Is Flutter worth it?

Absolutely, yes.

  • The learning curve is low
  • The community is large, documentation and examples are abundant
  • You can develop on Windows, Mac, or Linux without friction
  • Google is betting hard on it internally
  • The architecture is modular — a core platform plus plugins for what you need

Dart is borrowing good ideas from modern languages like Kotlin — extension methods, for example — though it still has a few gaps to close.

Are there risks?

There are always risks when you step away from native development.

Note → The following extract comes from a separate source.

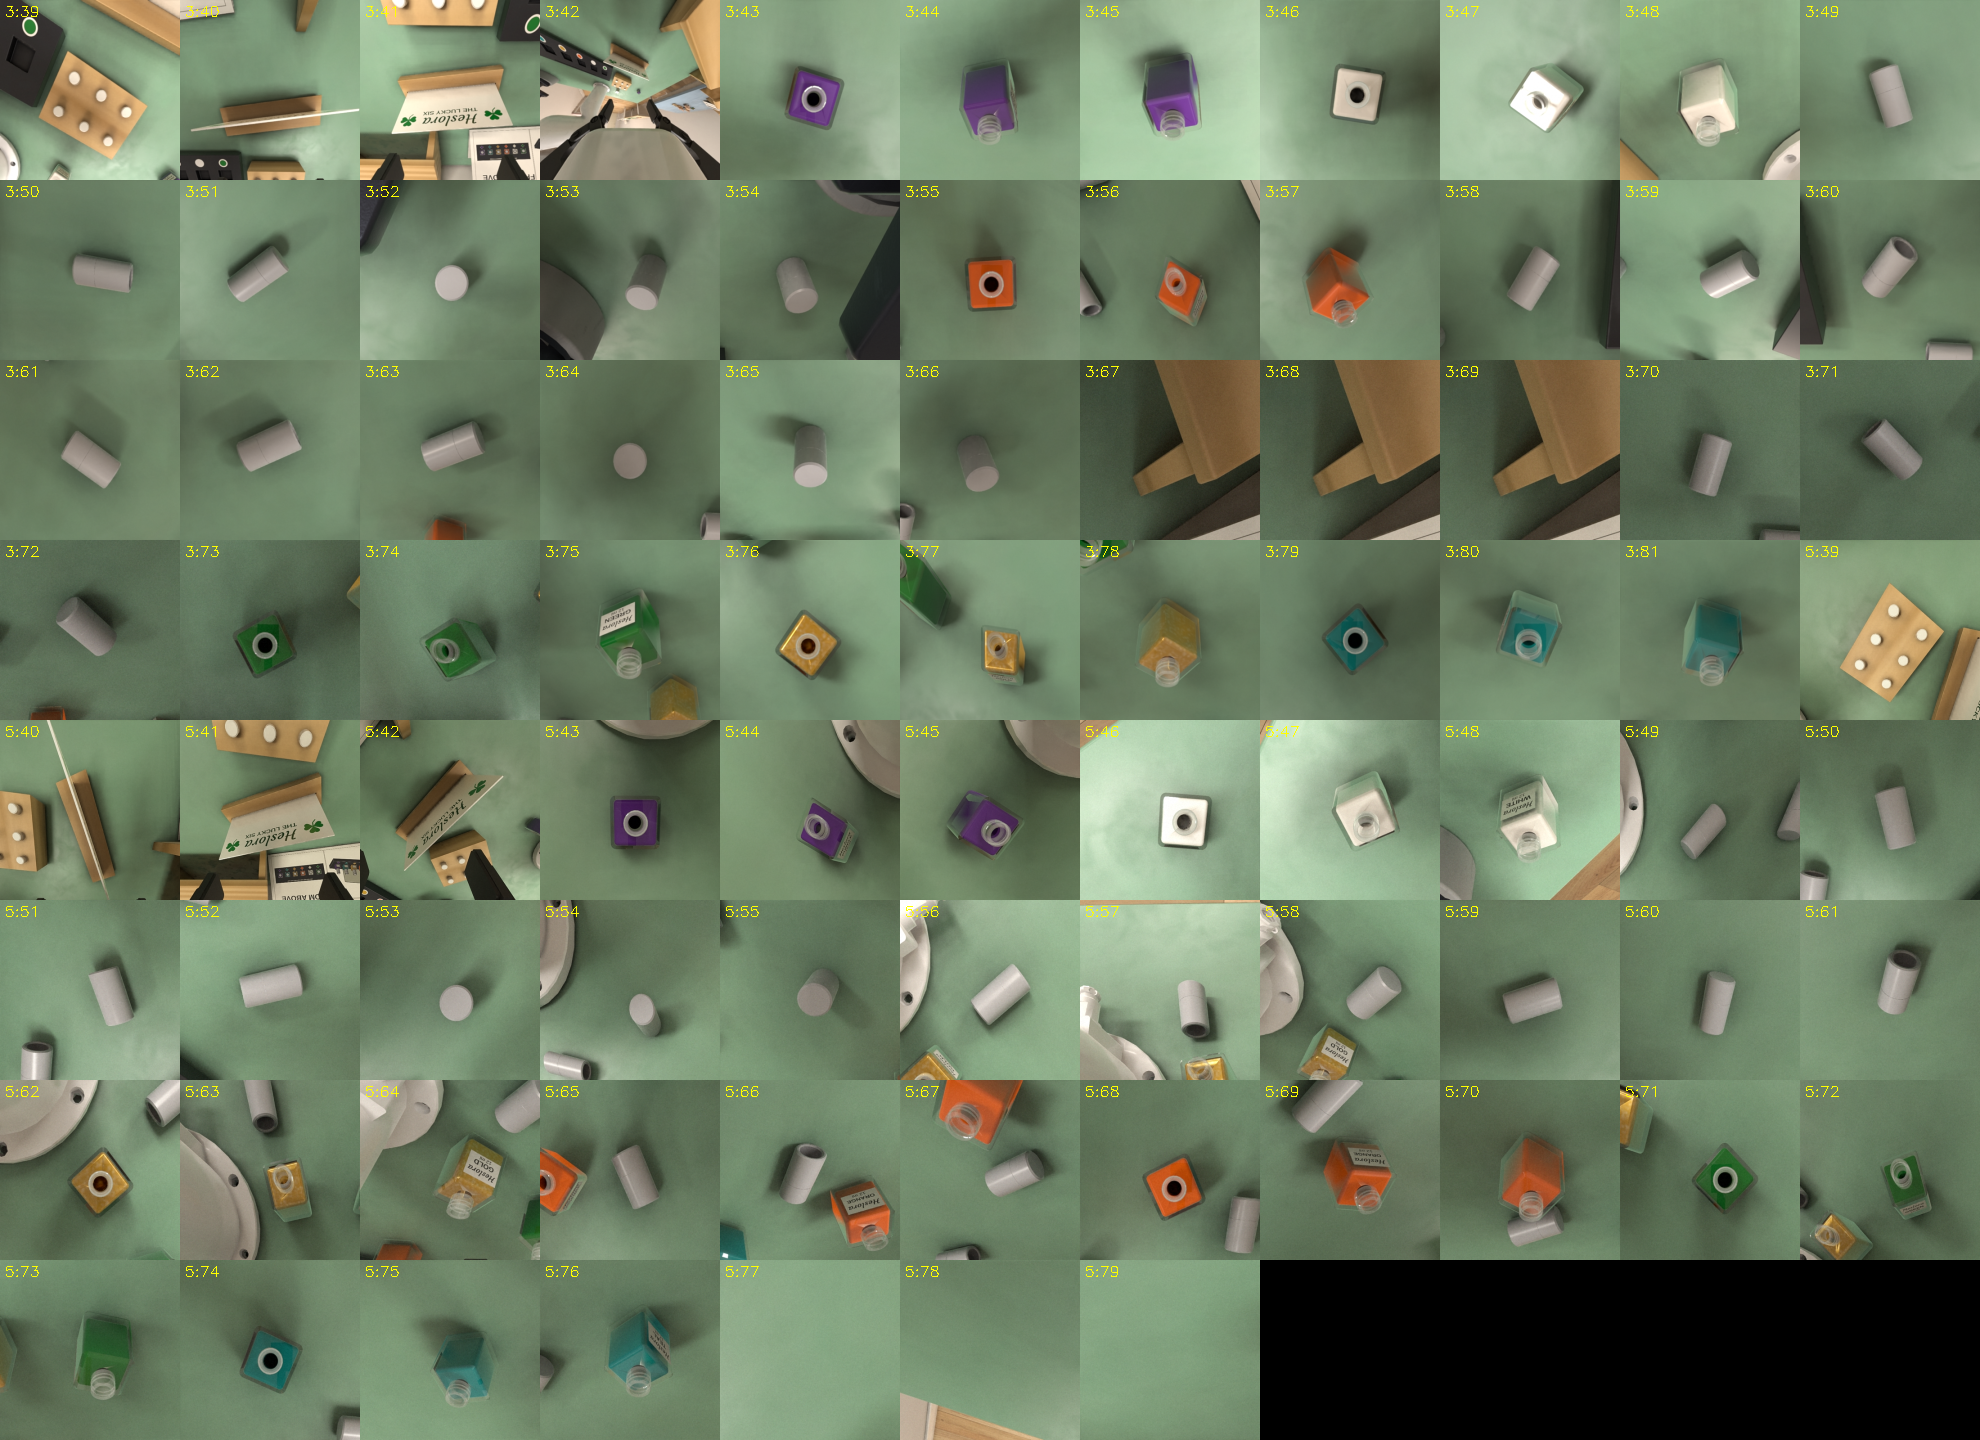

  • Most community plugins are community-maintained — what happens if they’re abandoned?
    • This was my biggest concern, but the answer I got at #FlutterDay put me at ease: they’re open source, you can fork and maintain them yourself
  • Could Google abandon Flutter the way it has abandoned other projects?
    • Possible, but unlikely in practice. Google is using Flutter for internal projects and has built strong industry partnerships around it

My experience so far

My experience building with Flutter these past few months has been genuinely satisfying. One of my personal projects is being migrated from Scala to Flutter. Another one — originally in Xamarin using Firebase, which forms the basis of several posts on this blog — will get the same treatment.

One of my biggest frustrations with Xamarin was the near-complete lack of documentation and the constant headaches with version upgrades. That hasn’t happened with Flutter. There’s documentation for everything, the community is active (shoutout to @gdgmarbella for the work they do), and version updates have been smooth.

The mental model shift is real, especially around UI — if you come from native development, you’ll need to rewire a few things. But it clicks faster than you’d expect. The architecture is also left deliberately open, which can be a feature or a bug depending on your taste. Same for design patterns.

If I had one complaint, it’s that Flutter is still young — barely a year old — and evolving quickly, which means occasional rough patches between releases.

In short: I’ve become a Flutter convert. I’m hoping to get back into a regular writing rhythm and bring you more concrete Flutter development articles. See you soon.